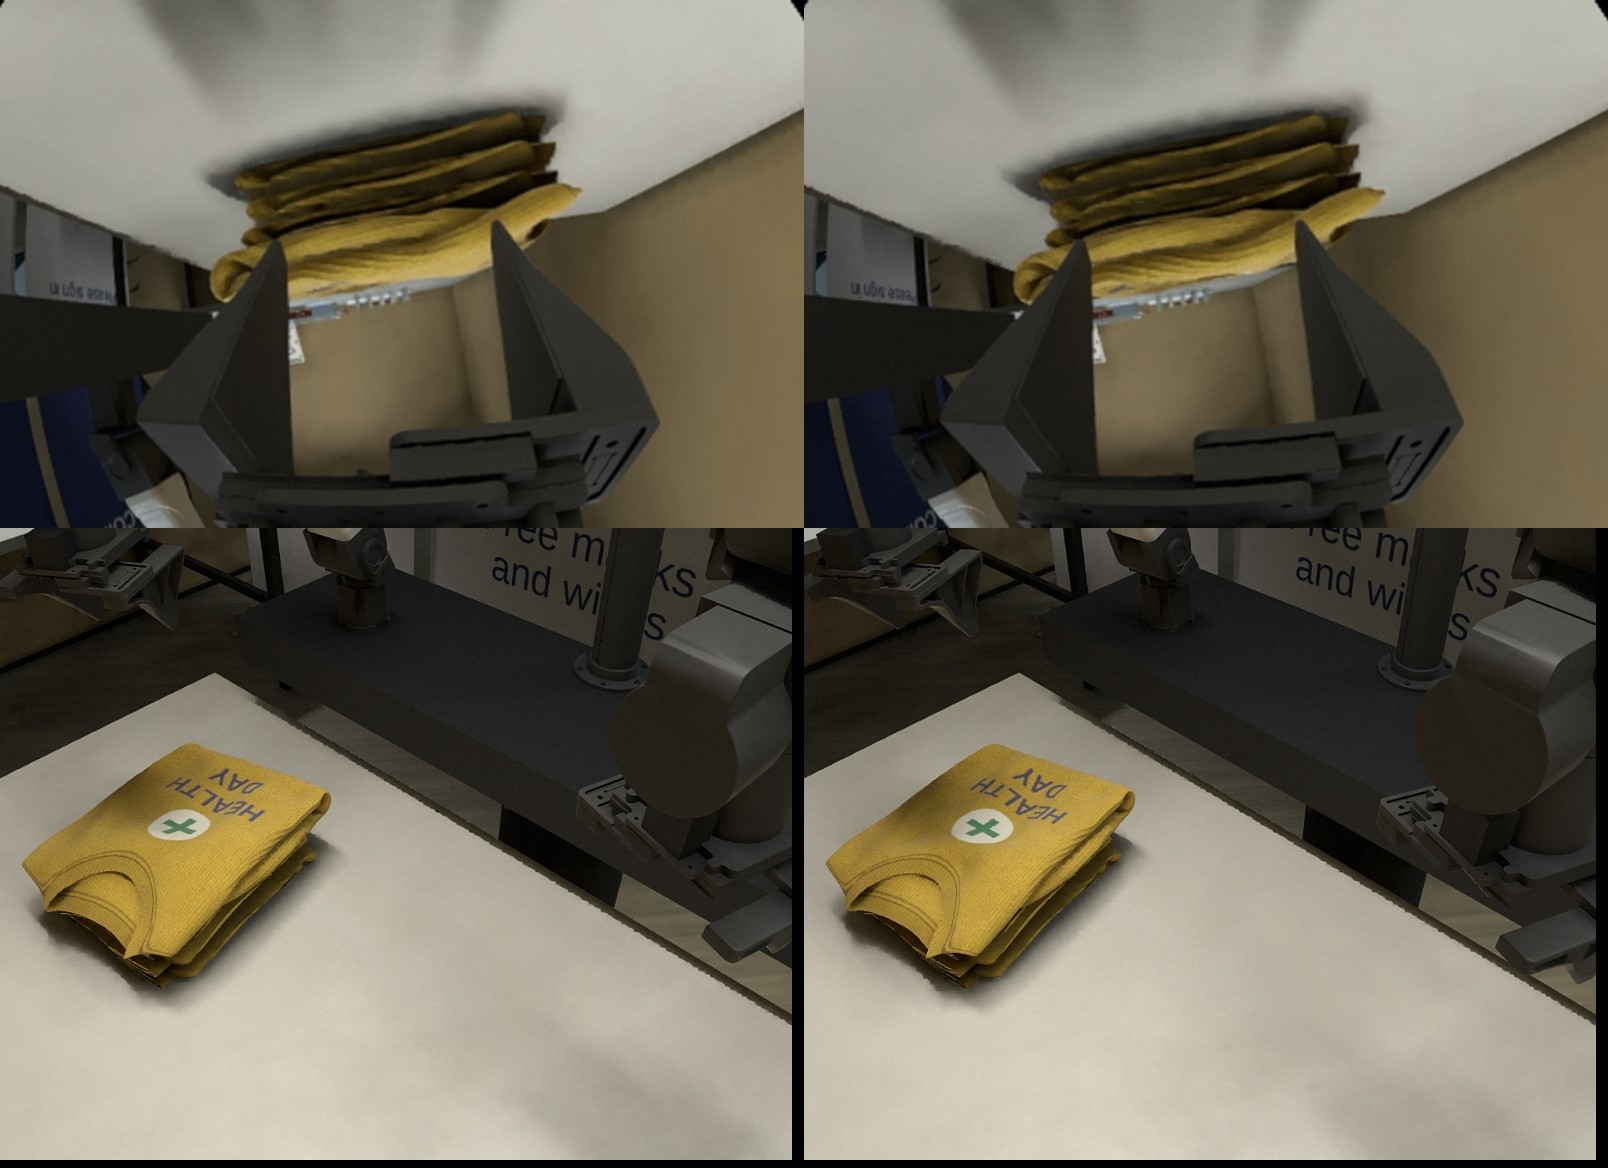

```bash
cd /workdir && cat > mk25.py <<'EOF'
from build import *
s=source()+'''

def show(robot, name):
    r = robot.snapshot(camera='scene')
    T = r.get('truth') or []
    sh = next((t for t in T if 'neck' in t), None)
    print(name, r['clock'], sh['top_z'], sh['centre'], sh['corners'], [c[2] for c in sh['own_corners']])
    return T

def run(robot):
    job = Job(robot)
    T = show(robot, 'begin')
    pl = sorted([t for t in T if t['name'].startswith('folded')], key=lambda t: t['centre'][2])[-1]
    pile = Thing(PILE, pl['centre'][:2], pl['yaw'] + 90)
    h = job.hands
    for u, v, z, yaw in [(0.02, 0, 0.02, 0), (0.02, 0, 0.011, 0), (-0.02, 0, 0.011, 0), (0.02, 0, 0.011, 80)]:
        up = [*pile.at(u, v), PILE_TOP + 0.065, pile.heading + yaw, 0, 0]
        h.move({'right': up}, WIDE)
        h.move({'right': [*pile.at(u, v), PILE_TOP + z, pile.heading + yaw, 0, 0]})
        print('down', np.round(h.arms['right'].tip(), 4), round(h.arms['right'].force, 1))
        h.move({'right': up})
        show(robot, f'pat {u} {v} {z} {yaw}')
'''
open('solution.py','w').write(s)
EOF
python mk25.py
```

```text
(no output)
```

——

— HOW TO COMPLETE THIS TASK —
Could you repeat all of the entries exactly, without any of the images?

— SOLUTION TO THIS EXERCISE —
```bash
cd /workdir && cat > mk25.py <<'EOF'
from build import *
s=source()+'''

def show(robot, name):
    r = robot.snapshot(camera='scene')
    T = r.get('truth') or []
    sh = next((t for t in T if 'neck' in t), None)
    print(name, r['clock'], sh['top_z'], sh['centre'], sh['corners'], [c[2] for c in sh['own_corners']])
    return T

def run(robot):
    job = Job(robot)
    T = show(robot, 'begin')
    pl = sorted([t for t in T if t['name'].startswith('folded')], key=lambda t: t['centre'][2])[-1]
    pile = Thing(PILE, pl['centre'][:2], pl['yaw'] + 90)
    h = job.hands
    for u, v, z, yaw in [(0.02, 0, 0.02, 0), (0.02, 0, 0.011, 0), (-0.02, 0, 0.011, 0), (0.02, 0, 0.011, 80)]:
        up = [*pile.at(u, v), PILE_TOP + 0.065, pile.heading + yaw, 0, 0]
        h.move({'right': up}, WIDE)
        h.move({'right': [*pile.at(u, v), PILE_TOP + z, pile.heading + yaw, 0, 0]})
        print('down', np.round(h.arms['right'].tip(), 4), round(h.arms['right'].force, 1))
        h.move({'right': up})
        show(robot, f'pat {u} {v} {z} {yaw}')
'''
open('solution.py','w').write(s)
EOF
python mk25.py
```

```text
(no output)
```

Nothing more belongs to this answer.